Counsel for appellants urge that, because in the seventh clause of the will he had given Mrs. Cydell the sum of $50,. it was an expression of his intention that she was to have no more in money than that sum; and that in this respect the same reasoning that supports the argument that the four daughters named in the twelfth clause were to receive no-more than $50 establishes his contention that Mrs. Cydell was to receive only $50. In so contending, appellants overlook the evident intention of the testator to put his five daughters on an equal footing. Four had already received their share of his property. He gives them in addition $50. The fifth daughter had not received her share, but is to receive it by the terms of the will, and, like her sisters, she is-to receive $50 in addition to her share; and thus each of the five daughters receive an equal distribution of the estate according to the father’s idea of the values of their respective gifts, it being noted in this connection that the limitation in the twelfth clause is to the four daughters therein named, and does not include Mrs.- Cydell. Again, these $50 legacies are to each of the five daughters; while the provisions of the ninth and eleventh clauses of the will are not for the sole benefit of the fifth daughter, but for the use and benefit of the fifth daughter, her husband, and the incompetent son John.

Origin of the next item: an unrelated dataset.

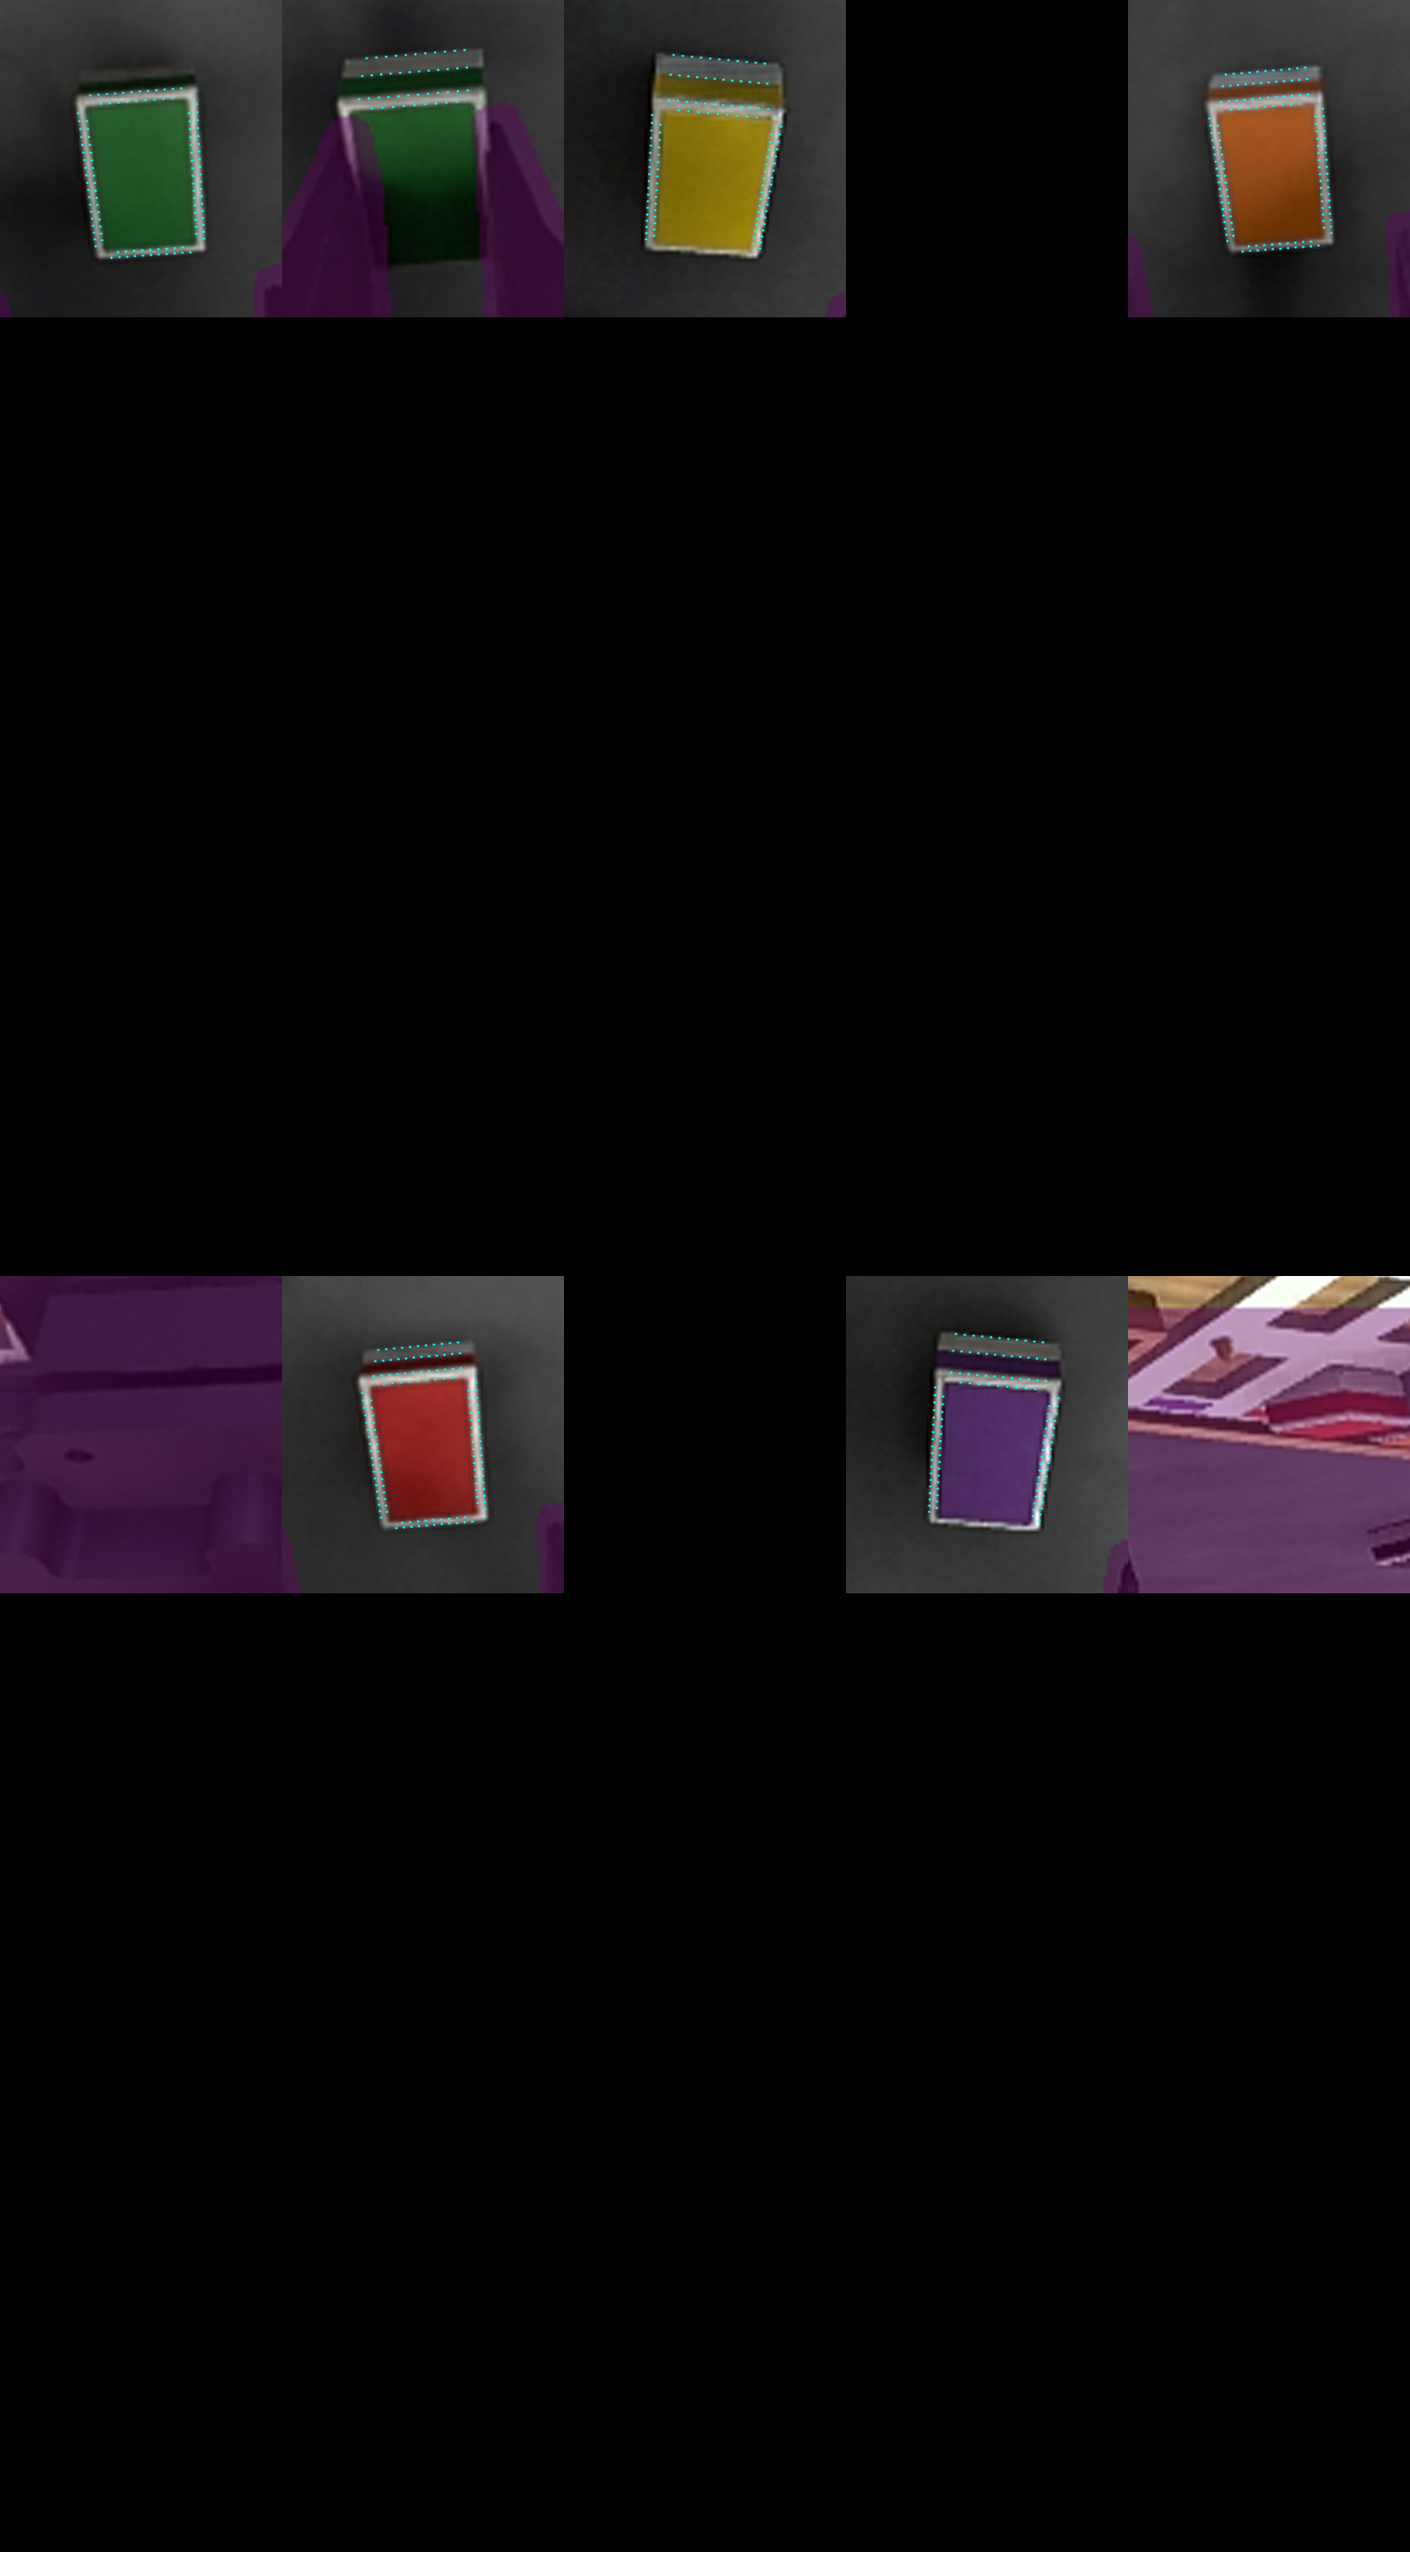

One other feature requires attention. The court below included the sum of $250, the aggregate of the $50 legacies-to each of the five daughters, in the $1,610.60, which he charged equally to the appellants and -respondent under the second clause of the will. This, we think, was erroneous. These legacies cannot be included in the term “all other just debts,” as used in the second clause. They are not a debt of the testator, but a specific bequest of.money to be paid out of his personal estate; and as the testator knew he had this sum of $6,245.30 in cash at the time of his death, we *363think it was his intention that these legacies to the five daughters should be paid out of such sum.

The decree is therefore modified so as to relieve appellants from any contribution to the payment of these cash legacies, and instead to charge them against the $6,245.30. In all other respects, the decree is affirmed. The cause is remanded with instructions to modify the decree as herein set forth. Respondent will recover costs.

Dunbar, C. J., Crow, and Chadwick, JJ., concur.